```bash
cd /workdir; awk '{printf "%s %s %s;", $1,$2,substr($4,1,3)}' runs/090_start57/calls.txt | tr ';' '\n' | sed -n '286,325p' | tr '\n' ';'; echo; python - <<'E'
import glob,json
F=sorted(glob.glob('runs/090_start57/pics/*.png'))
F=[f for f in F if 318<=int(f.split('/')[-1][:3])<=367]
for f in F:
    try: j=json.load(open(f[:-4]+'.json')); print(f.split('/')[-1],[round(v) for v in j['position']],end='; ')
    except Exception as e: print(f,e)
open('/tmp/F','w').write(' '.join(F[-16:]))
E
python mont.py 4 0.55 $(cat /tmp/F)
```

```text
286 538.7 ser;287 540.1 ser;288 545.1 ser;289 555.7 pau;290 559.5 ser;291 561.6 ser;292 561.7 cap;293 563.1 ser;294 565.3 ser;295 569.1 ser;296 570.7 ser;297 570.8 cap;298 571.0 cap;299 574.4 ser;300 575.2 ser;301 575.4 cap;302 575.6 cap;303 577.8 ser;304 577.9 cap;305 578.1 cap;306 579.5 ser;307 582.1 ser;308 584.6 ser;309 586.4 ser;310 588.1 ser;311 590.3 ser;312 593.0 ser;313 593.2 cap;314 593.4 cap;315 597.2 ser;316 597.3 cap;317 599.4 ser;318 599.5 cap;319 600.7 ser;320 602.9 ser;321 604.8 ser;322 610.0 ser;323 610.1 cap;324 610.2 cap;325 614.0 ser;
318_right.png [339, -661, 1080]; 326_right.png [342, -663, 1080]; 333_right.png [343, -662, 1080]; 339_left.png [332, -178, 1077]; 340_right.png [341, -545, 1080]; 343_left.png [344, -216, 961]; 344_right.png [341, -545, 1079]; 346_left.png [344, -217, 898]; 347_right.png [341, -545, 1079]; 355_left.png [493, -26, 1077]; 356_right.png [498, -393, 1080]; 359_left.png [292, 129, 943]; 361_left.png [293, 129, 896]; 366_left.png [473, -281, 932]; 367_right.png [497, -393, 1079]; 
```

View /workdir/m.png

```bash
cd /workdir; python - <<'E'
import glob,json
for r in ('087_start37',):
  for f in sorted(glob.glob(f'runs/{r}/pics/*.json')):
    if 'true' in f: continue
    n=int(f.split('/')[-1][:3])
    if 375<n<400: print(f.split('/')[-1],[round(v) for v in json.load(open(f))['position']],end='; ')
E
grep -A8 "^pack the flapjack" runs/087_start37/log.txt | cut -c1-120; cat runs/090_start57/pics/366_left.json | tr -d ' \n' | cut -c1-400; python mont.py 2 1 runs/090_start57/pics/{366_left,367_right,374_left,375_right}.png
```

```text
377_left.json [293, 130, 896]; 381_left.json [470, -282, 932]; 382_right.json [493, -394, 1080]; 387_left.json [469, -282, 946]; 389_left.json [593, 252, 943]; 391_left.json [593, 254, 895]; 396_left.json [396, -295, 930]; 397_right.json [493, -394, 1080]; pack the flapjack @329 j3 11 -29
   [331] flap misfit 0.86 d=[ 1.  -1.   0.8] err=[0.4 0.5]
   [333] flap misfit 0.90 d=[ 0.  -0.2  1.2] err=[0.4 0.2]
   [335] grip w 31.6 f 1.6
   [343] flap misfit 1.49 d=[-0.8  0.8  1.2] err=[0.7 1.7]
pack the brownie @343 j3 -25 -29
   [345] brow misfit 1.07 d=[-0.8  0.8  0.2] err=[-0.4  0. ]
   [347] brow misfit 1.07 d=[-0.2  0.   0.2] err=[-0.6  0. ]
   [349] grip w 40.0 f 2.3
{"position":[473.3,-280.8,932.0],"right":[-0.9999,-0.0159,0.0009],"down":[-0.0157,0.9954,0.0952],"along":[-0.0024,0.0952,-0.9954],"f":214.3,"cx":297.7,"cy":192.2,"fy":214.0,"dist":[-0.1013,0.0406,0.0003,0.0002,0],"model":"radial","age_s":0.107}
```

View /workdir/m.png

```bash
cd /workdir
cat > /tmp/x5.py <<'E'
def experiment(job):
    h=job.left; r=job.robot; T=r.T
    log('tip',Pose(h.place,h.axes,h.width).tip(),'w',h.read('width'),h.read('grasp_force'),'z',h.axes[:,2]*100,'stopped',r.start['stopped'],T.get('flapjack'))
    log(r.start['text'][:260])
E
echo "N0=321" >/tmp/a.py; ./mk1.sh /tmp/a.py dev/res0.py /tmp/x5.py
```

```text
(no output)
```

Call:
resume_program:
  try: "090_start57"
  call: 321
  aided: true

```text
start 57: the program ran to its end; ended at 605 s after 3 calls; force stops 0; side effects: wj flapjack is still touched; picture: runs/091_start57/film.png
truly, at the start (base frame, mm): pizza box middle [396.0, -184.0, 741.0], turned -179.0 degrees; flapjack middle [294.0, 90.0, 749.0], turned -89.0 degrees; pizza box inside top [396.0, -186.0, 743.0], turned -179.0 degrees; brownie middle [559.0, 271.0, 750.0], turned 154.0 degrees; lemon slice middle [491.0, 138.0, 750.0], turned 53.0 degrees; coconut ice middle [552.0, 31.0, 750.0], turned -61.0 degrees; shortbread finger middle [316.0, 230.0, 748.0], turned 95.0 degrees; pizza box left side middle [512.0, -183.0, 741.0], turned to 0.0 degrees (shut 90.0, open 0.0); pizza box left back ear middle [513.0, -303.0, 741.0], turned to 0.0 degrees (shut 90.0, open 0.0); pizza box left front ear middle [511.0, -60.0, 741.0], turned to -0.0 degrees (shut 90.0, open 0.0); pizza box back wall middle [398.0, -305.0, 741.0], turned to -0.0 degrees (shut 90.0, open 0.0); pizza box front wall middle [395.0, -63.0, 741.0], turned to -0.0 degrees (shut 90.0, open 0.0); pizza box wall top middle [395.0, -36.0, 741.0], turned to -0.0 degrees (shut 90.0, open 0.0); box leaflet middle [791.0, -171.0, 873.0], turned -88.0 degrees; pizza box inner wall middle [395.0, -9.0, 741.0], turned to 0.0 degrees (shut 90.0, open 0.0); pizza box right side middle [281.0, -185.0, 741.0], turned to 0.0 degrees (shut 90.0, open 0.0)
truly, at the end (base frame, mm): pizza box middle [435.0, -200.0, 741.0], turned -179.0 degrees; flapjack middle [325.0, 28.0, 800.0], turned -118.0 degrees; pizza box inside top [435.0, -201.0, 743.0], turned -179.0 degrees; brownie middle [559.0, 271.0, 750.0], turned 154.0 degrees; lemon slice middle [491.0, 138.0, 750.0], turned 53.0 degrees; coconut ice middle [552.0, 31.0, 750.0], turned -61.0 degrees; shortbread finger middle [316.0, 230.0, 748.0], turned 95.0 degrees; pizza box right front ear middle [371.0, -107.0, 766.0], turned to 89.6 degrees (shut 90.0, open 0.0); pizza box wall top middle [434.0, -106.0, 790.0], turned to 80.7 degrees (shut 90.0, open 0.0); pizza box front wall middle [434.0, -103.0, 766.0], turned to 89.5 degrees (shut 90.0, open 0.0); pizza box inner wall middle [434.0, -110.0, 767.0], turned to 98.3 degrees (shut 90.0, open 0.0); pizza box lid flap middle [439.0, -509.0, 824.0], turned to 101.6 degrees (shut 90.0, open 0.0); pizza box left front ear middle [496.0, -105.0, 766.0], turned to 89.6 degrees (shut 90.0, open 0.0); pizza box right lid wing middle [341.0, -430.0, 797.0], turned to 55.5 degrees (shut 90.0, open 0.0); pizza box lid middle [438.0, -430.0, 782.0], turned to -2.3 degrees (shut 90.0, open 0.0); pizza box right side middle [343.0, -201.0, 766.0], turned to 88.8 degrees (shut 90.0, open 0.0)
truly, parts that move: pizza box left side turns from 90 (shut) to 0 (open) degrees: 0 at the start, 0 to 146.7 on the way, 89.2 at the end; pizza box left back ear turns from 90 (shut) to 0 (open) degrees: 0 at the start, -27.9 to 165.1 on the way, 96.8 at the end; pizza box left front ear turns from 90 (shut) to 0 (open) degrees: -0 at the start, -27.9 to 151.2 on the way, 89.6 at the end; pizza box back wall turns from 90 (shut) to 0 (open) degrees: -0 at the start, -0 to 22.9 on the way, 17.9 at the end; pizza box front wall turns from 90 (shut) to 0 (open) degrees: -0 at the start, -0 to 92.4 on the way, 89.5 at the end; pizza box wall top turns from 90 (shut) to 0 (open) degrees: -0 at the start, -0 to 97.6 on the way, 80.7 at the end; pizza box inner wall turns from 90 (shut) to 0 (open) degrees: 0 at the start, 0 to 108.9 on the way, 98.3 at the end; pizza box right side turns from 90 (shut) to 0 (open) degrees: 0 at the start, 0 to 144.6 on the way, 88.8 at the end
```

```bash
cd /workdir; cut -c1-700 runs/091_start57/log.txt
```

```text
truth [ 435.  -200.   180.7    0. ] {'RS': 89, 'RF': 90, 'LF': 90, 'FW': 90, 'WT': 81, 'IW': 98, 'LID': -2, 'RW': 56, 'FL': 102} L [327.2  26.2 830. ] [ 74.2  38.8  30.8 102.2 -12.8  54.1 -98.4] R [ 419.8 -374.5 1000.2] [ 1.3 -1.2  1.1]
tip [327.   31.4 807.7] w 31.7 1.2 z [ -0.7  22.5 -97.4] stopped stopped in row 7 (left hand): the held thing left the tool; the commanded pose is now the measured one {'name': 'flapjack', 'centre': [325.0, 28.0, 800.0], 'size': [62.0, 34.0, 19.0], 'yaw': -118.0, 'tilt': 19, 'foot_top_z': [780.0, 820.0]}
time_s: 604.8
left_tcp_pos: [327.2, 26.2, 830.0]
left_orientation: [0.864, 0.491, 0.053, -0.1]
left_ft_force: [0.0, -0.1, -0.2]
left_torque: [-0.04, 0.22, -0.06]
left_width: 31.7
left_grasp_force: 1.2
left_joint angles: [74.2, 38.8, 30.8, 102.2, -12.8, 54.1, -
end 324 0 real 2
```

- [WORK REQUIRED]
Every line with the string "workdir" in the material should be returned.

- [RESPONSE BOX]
cd /workdir; awk '{printf "%s %s %s;", $1,$2,substr($4,1,3)}' runs/090_start57/calls.txt | tr ';' '\n' | sed -n '286,325p' | tr '\n' ';'; echo; python - <<'E'
View /workdir/m.png
cd /workdir; python - <<'E'
View /workdir/m.png
cd /workdir
cd /workdir; cut -c1-700 runs/091_start57/log.txt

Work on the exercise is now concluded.